Par un jugement n° 2300719 du 17 mai 2023, le tribunal administratif de Marseille a rejeté sa demande.
Procédure devant la Cour :
Par une requête, enregistrée le 8 juin 2023, Mme B..., représentée par Me Iglesias, demande à la Cour :
1°) d'annuler ce jugement du tribunal administratif de Marseille du 17 mai 2023 ;
2°) d'annuler l'arrêté précité ;
3°) à titre principal d'enjoindre au préfet des Bouches-du-Rhône, sur le fondement des articles L. 911-1 et suivants du code de justice administrative, de lui délivrer un titre de séjour portant la mention " vie privée et familiale " dans un délai de deux mois sous une astreinte de 200 euros par jour de retard, et à titre subsidiaire, de procéder à un nouvel examen de sa demande, dans le délai de deux mois sous une astreinte de 200 euros par jour de retard ;
4°) de mettre à la charge de l'Etat la somme de 1 500 euros en application de l'article L. 761-1 du code de justice administrative.
Elle soutient que :
- la demande de première instance est recevable alors que c'est seulement le 17 janvier 2023 qu'elle a eu connaissance de l'arrêté attaqué daté du 17 novembre 2022 ;
- le refus de séjour est insuffisamment motivé ;
- l'arrêté a été pris sans examen préalable de sa situation personnelle ;
- il méconnaît l'article L. 423-23 du code de l'entrée et du séjour des étrangers et du droit d'asile ;
- la décision attaquée porte atteinte à sa vie privée et familiale au regard des stipulations de l'article 8 de la convention européenne de sauvegarde des droits de l'homme et des libertés fondamentales ;
- elle remplissait les conditions de la circulaire Valls ;
- la décision attaquée méconnaît l'article 3-1 de la convention internationale des droits de l'enfant ;
- le refus de séjour est entaché d'erreur manifeste d'appréciation ;
- la mesure d'éloignement est illégale, par voie de conséquence de l'illégalité du refus de séjour.
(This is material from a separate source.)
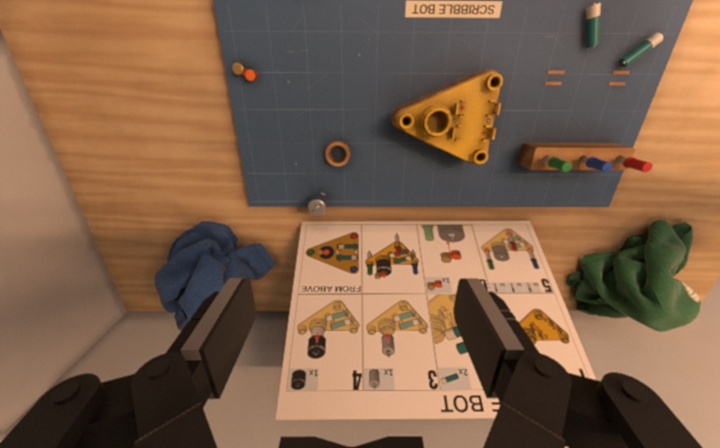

Le préfet des Bouches-du-Rhône n'a pas produit de mémoire en défense.
Un courrier du 16 novembre 2023 adressé aux parties en application des dispositions de l'article R. 611-11-1 du code de justice administrative, les a informées de la période à laquelle il était envisagé d'appeler l'affaire à l'audience et a indiqué la date à partir de laquelle l'instruction pourrait être close dans les conditions prévues par le dernier alinéa de l'article R. 613-1 et le dernier alinéa de l'article R. 613-2.
Un avis d'audience portant clôture immédiate de l'instruction a été émis le 10 avril 2024.
Par une décision du 26 mars 2024, le bureau d'aide juridictionnelle près le tribunal judiciaire de Marseille a rejeté la demande d'aide juridictionnelle de Mme B....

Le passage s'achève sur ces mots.